With investors still working through the wide-reaching and complex superannuation changes from last year’s Budget, the minimal changes this year provide a welcome relief.
The main change impacting superannuation involves allowing people aged 65 and over to downsize their home and add the proceeds to superannuation, a First Home Super Saver Scheme and the rounding up of minor technical changes already announced.
Super contributions from downsizing the home
From 1 July 2018, individuals aged 65 or older will be able to make non-concessional (after tax) super contributions of up to $300,000, using proceeds from the sale of the family home. This limit will:
- apply on a per person basis
- be in addition to the ordinary non-concessional contribution cap, and
- be available where the home has been owned for at least 10 years.
Unlike other non-concessional contributions, it will not be necessary to meet a work test or have a ‘total super balance’ under $1.6 million.

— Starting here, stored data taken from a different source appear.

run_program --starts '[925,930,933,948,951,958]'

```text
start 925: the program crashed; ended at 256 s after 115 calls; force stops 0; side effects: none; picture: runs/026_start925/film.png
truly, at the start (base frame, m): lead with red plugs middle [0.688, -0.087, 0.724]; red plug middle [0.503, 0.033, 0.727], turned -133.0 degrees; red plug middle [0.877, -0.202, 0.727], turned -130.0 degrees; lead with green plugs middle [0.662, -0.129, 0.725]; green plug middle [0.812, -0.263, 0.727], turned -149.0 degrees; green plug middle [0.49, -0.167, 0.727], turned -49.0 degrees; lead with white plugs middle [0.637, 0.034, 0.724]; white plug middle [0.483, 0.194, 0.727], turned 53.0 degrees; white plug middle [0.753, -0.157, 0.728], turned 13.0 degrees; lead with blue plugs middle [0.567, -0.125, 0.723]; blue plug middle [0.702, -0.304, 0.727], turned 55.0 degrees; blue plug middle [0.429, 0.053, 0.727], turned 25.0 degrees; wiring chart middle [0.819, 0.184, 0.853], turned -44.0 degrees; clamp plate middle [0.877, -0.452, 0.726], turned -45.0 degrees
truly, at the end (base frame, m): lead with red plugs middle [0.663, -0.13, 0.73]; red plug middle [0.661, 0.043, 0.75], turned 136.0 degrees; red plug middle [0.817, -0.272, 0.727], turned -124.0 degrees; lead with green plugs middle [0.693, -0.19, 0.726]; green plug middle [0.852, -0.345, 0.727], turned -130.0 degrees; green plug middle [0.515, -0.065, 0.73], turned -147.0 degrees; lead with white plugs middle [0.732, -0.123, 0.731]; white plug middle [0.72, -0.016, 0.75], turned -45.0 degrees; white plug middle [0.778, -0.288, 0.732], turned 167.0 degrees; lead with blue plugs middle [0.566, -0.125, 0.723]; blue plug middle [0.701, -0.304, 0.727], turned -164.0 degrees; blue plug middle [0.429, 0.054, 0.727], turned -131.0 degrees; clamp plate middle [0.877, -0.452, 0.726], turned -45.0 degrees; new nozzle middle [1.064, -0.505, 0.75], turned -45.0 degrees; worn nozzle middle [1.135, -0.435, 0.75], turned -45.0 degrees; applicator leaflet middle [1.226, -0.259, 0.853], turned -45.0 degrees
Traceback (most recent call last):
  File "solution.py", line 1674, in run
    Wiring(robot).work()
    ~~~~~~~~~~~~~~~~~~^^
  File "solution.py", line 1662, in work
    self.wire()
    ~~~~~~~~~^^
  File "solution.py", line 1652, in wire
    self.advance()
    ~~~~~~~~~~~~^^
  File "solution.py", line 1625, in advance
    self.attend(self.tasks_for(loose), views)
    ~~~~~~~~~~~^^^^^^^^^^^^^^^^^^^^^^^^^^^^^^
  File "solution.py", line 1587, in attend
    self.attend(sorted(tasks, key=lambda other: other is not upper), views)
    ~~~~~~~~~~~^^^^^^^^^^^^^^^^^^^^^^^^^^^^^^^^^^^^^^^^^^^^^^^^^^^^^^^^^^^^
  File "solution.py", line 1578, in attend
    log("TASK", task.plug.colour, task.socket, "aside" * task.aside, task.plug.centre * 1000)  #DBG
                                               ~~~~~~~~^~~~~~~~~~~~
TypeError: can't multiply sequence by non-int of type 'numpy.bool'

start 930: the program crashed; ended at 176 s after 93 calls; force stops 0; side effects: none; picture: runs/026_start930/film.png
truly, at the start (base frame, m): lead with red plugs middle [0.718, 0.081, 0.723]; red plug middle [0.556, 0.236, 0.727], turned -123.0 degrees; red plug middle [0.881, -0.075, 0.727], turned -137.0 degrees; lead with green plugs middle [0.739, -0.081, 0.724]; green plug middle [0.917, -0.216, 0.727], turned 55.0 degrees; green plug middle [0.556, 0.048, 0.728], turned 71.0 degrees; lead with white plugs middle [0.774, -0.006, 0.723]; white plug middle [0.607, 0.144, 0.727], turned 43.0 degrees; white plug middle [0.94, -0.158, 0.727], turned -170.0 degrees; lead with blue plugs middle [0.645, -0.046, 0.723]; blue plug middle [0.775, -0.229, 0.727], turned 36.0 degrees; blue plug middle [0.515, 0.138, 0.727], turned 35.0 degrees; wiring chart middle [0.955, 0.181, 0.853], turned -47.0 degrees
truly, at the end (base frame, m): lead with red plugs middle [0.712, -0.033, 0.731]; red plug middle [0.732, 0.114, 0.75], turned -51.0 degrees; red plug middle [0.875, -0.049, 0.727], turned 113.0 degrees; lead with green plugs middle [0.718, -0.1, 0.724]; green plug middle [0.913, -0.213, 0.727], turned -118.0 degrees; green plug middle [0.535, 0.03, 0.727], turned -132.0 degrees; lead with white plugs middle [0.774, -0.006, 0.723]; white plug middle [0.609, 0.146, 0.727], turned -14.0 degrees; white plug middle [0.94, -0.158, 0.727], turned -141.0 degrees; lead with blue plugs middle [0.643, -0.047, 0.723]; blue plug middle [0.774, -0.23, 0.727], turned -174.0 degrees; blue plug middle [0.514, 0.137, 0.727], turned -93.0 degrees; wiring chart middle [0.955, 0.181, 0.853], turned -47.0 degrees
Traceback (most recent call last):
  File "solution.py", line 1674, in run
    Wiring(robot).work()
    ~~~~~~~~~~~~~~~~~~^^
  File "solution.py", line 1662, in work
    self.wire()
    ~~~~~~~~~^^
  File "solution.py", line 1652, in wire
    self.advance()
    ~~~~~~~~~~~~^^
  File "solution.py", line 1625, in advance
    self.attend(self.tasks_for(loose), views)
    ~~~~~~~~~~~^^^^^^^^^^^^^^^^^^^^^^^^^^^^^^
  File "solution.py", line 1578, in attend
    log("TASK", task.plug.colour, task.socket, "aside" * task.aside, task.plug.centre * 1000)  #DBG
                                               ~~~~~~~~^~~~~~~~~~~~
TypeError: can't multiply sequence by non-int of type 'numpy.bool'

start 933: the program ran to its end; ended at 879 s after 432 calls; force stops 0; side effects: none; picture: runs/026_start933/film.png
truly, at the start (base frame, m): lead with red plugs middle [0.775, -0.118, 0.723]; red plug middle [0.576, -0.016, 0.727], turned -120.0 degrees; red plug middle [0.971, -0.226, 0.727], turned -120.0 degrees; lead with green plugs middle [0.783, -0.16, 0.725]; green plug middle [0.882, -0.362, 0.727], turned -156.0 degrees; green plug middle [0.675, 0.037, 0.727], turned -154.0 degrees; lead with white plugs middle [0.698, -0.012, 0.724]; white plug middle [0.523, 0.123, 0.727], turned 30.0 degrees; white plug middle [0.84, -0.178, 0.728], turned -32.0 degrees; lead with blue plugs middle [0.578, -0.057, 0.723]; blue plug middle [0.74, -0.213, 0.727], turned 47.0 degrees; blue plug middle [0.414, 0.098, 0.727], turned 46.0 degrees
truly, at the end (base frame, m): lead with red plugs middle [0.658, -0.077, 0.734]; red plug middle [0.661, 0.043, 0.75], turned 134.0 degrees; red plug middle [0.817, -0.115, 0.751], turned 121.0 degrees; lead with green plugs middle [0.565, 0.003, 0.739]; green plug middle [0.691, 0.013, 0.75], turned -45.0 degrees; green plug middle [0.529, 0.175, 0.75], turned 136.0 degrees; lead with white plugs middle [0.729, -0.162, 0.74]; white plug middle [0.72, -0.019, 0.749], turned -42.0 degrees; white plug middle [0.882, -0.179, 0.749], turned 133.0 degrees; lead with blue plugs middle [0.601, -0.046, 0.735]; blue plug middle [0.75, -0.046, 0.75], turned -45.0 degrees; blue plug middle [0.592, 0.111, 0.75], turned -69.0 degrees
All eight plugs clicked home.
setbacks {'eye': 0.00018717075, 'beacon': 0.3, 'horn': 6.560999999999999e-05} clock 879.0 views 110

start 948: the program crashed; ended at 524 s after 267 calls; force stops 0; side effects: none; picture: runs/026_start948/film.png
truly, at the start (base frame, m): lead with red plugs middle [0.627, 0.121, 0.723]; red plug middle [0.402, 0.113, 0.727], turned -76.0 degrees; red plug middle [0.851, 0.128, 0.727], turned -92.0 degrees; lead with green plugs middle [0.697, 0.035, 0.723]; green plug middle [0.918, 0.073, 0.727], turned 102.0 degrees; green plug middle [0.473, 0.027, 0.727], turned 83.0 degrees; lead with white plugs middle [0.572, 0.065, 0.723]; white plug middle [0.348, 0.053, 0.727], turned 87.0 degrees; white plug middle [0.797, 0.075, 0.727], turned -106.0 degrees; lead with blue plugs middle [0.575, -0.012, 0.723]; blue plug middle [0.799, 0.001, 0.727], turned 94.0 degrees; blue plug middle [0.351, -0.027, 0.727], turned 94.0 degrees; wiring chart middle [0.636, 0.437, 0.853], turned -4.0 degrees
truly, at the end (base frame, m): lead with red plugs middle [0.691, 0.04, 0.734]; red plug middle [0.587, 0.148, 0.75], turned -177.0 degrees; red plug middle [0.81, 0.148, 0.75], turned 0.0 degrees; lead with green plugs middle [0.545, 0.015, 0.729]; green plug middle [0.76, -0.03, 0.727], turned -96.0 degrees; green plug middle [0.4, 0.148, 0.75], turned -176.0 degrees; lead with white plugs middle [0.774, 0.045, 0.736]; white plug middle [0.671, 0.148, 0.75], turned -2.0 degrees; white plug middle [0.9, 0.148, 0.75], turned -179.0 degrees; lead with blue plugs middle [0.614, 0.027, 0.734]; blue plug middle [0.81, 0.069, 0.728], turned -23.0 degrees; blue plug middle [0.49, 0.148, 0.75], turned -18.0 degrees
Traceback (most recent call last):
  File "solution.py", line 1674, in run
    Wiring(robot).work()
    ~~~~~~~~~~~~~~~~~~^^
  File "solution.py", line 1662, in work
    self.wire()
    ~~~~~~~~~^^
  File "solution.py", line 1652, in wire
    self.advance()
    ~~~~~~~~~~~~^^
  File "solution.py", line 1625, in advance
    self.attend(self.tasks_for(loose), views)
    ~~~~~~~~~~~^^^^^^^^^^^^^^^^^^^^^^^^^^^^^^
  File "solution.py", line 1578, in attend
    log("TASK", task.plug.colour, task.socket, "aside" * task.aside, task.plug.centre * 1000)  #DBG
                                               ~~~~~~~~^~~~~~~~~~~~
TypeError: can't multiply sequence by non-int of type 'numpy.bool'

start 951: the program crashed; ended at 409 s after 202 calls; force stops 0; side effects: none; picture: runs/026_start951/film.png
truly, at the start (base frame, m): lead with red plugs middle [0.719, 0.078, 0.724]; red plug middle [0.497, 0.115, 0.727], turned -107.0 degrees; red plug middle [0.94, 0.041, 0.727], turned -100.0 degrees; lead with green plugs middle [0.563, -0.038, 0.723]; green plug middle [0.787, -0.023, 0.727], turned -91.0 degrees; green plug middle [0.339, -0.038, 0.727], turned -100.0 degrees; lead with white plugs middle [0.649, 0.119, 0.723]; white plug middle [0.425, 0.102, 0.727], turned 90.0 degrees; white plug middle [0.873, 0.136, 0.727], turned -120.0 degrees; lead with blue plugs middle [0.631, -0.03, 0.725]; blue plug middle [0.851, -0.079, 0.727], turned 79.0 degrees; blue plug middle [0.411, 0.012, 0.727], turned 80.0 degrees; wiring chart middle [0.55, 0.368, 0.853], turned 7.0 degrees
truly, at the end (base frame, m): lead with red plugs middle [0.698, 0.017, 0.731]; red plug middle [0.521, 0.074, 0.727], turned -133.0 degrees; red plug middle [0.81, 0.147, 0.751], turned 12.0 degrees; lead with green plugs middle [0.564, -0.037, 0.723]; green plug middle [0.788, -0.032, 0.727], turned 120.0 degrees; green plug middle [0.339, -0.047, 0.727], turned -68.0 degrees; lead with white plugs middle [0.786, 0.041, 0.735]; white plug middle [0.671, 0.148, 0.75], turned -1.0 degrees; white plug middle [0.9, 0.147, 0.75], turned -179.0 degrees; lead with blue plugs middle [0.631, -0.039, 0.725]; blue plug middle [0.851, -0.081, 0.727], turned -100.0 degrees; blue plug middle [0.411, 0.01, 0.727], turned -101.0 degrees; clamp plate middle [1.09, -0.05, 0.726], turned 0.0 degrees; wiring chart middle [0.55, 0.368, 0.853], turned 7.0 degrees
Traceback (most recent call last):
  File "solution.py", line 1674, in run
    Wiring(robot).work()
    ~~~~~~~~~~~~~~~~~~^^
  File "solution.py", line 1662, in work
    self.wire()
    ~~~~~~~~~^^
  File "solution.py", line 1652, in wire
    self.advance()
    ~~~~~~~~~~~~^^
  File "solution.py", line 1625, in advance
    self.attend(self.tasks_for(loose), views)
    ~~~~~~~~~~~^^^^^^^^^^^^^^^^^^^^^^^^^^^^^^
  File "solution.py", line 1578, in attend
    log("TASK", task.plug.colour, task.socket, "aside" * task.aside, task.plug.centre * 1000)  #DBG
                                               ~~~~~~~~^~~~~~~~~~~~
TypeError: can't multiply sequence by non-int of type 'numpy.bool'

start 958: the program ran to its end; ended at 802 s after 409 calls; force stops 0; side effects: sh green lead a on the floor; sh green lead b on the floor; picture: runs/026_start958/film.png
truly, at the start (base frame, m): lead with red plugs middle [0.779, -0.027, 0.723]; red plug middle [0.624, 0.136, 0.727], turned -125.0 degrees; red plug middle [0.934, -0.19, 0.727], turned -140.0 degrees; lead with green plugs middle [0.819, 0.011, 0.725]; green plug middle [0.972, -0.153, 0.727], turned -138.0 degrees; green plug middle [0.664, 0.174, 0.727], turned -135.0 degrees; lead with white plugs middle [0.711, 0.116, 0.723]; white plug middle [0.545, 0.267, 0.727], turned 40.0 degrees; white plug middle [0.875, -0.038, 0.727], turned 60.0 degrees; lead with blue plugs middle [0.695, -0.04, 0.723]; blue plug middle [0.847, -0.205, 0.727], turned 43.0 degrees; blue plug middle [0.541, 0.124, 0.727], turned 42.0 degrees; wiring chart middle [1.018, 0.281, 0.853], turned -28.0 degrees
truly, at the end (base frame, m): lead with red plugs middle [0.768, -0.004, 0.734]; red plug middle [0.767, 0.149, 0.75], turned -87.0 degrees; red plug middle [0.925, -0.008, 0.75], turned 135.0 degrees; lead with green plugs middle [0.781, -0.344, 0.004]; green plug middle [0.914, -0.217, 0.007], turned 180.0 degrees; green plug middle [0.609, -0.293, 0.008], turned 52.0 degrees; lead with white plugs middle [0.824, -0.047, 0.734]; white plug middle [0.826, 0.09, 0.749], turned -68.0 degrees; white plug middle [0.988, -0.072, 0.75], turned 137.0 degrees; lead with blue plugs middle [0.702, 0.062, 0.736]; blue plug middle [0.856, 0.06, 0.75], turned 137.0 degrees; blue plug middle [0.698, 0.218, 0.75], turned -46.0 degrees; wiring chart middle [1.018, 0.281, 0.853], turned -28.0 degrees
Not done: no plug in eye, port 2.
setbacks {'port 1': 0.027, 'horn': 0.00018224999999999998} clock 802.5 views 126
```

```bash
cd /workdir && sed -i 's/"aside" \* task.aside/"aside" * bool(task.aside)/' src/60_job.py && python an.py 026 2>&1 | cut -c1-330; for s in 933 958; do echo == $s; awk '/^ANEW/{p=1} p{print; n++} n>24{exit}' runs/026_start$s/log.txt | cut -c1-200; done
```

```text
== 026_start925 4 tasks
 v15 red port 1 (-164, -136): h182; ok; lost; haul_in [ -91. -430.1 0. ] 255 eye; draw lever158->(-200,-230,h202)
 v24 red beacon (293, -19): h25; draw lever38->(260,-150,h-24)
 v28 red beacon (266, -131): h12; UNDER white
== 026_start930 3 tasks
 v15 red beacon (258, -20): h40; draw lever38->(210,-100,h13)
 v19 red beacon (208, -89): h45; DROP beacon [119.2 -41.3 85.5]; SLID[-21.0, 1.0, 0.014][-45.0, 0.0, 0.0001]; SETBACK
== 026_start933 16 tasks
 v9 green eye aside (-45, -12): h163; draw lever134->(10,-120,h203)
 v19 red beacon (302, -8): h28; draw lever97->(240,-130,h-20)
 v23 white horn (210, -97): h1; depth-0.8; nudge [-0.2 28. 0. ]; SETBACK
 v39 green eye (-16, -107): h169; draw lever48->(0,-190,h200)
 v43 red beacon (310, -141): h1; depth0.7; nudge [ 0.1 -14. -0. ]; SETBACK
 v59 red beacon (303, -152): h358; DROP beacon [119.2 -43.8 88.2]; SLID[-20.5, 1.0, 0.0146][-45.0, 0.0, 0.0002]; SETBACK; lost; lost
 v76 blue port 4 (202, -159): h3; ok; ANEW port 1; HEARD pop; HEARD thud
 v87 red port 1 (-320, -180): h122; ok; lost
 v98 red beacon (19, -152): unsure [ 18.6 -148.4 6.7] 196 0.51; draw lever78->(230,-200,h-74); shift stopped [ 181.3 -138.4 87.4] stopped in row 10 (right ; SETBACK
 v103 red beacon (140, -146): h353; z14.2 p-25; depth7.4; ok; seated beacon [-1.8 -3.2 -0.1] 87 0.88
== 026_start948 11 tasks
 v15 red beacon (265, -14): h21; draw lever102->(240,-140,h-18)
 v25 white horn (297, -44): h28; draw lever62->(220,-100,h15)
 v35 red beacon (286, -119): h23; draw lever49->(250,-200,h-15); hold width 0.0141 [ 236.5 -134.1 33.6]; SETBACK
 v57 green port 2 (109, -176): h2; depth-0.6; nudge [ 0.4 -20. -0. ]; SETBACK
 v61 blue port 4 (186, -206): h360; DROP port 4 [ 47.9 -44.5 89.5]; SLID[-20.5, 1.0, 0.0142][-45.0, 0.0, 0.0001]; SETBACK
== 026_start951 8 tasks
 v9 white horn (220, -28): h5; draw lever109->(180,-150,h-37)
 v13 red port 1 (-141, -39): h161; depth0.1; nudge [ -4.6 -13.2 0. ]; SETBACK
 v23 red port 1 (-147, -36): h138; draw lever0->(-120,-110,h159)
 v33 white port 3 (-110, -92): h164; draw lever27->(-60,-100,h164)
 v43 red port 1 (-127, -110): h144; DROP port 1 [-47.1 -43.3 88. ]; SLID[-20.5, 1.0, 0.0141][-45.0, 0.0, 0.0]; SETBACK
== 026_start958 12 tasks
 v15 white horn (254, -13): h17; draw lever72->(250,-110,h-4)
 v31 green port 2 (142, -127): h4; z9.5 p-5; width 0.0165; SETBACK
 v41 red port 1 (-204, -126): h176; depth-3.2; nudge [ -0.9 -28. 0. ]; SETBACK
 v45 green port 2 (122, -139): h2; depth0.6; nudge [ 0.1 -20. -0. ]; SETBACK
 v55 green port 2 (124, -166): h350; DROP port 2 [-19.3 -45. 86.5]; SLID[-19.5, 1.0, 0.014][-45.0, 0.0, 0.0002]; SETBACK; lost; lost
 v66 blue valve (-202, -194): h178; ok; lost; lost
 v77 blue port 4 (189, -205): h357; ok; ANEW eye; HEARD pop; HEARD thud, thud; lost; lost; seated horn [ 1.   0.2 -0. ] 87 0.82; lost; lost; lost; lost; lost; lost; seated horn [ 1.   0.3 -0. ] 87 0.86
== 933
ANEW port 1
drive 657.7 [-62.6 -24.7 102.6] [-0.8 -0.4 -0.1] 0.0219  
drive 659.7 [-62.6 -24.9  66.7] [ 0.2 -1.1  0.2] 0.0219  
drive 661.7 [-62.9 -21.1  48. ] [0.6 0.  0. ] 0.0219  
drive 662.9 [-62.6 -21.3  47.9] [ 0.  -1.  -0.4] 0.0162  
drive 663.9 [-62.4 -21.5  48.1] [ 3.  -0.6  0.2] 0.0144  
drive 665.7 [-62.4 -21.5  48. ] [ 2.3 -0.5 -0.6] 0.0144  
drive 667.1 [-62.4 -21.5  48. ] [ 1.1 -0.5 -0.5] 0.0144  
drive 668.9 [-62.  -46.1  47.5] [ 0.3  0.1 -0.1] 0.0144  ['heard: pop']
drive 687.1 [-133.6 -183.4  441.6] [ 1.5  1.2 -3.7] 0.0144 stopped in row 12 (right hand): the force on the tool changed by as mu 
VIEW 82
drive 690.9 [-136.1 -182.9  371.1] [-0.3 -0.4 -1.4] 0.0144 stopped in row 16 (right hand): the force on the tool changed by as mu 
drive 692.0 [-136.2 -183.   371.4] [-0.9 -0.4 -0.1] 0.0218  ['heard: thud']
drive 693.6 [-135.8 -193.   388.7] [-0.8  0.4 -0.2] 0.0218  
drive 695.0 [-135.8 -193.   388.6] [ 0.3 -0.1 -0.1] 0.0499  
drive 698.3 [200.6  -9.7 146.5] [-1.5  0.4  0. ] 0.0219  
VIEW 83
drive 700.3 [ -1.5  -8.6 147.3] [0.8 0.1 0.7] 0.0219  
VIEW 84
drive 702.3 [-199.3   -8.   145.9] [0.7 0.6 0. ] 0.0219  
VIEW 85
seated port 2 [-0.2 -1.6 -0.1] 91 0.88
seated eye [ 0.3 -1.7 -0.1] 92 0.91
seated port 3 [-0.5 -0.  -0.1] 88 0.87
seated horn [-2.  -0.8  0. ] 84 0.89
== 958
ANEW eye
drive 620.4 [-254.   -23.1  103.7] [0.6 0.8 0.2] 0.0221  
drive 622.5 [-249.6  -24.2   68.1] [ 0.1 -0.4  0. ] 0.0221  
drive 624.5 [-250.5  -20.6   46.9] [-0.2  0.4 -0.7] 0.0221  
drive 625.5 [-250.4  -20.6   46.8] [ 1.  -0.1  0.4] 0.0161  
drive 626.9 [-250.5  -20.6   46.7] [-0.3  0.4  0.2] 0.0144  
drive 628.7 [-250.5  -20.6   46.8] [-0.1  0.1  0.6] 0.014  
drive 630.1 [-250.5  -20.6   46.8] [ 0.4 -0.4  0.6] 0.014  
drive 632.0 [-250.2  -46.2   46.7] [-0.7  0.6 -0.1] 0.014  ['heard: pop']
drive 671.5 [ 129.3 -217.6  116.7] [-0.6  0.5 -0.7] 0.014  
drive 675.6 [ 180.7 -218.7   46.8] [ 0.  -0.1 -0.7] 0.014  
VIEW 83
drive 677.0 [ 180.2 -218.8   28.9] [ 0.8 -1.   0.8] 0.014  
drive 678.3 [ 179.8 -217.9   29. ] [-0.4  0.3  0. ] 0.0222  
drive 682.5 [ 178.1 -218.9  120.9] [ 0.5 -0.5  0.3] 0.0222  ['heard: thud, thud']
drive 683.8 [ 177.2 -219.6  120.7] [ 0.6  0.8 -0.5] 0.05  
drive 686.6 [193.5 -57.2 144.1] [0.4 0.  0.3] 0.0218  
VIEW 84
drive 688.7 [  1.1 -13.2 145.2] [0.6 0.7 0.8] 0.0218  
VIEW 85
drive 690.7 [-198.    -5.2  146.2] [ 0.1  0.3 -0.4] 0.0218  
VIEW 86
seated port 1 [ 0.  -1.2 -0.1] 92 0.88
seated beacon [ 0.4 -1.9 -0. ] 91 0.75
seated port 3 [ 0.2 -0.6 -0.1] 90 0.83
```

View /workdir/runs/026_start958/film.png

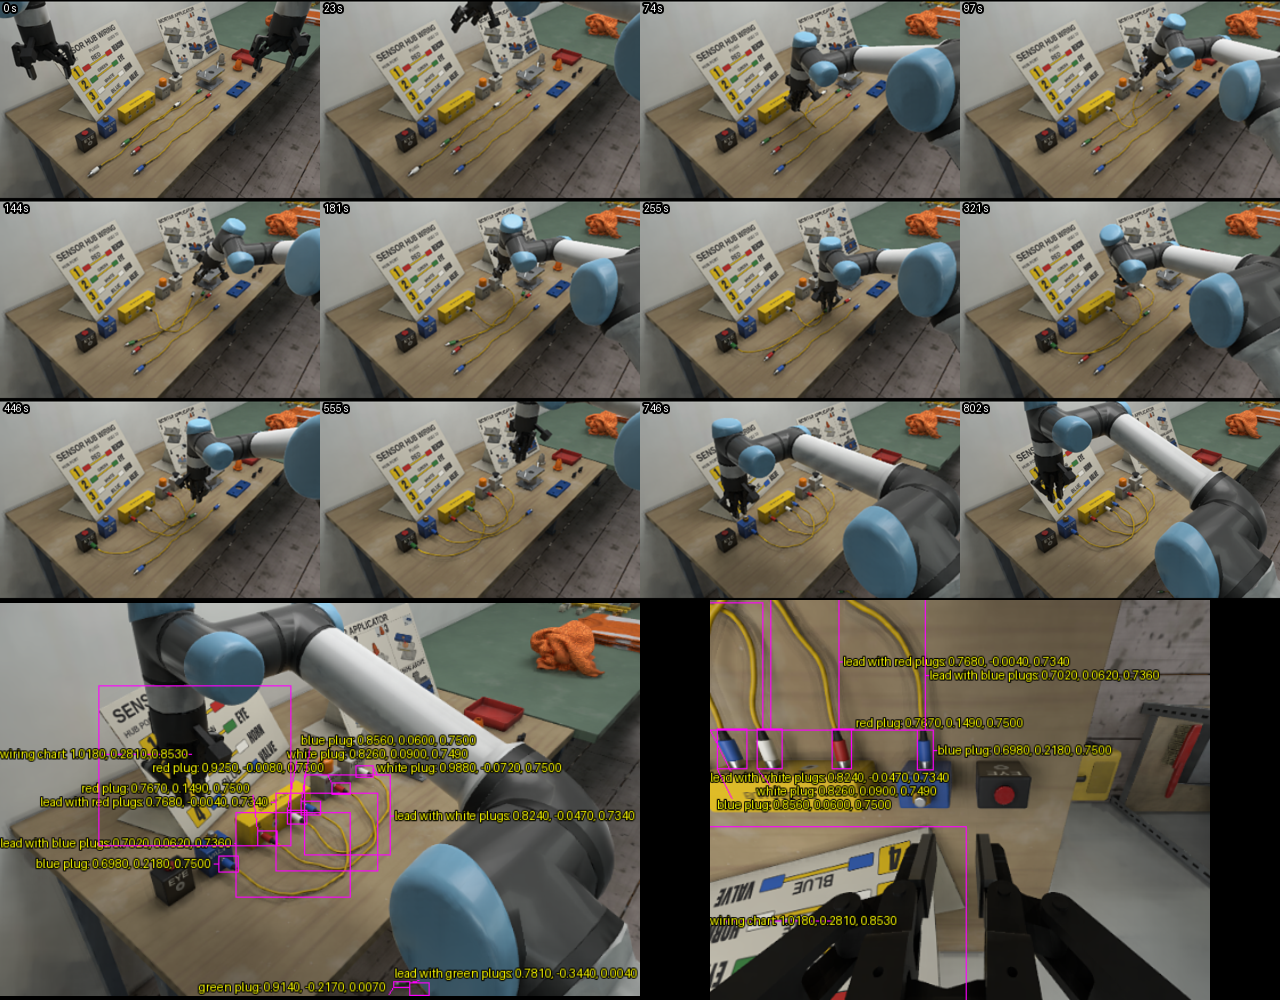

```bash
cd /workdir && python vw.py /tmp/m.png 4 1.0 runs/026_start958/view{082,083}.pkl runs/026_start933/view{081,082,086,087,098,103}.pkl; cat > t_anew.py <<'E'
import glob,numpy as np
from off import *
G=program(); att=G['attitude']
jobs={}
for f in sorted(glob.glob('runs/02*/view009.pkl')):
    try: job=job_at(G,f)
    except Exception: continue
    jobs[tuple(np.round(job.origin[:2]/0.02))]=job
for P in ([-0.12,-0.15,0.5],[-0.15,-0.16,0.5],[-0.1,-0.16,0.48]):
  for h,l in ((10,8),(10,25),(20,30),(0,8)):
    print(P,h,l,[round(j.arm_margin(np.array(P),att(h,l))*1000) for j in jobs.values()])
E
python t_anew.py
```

The amount contributed will not be exempt from the assets test used to assess eligibility for the Age Pension.
First Home Super Saver Scheme
First home buyers will be able to save for a deposit by making voluntary concessional and non-concessional super contributions. Contributions will be limited to $15,000 per year (up to a total of $30,000) and will count towards the relevant contribution cap.
Withdrawals can be made from 1 July 2018. Concessional contributions plus assumed earnings withdrawn will be taxed at the person’s marginal tax rate, less a 30% tax offset.
Broadly, when new limited recourse borrowing arrangements are established, the loan balance will be included in an individual’s ‘total super balance’. The total super balance is used to determine a person’s ability to:
- make non-concessional contributions
- qualify for a Government co-contribution or a spouse contribution tax offset, and
- make catch-up concessional contributions above the annual caps from 1 July 2018, where certain conditions are met.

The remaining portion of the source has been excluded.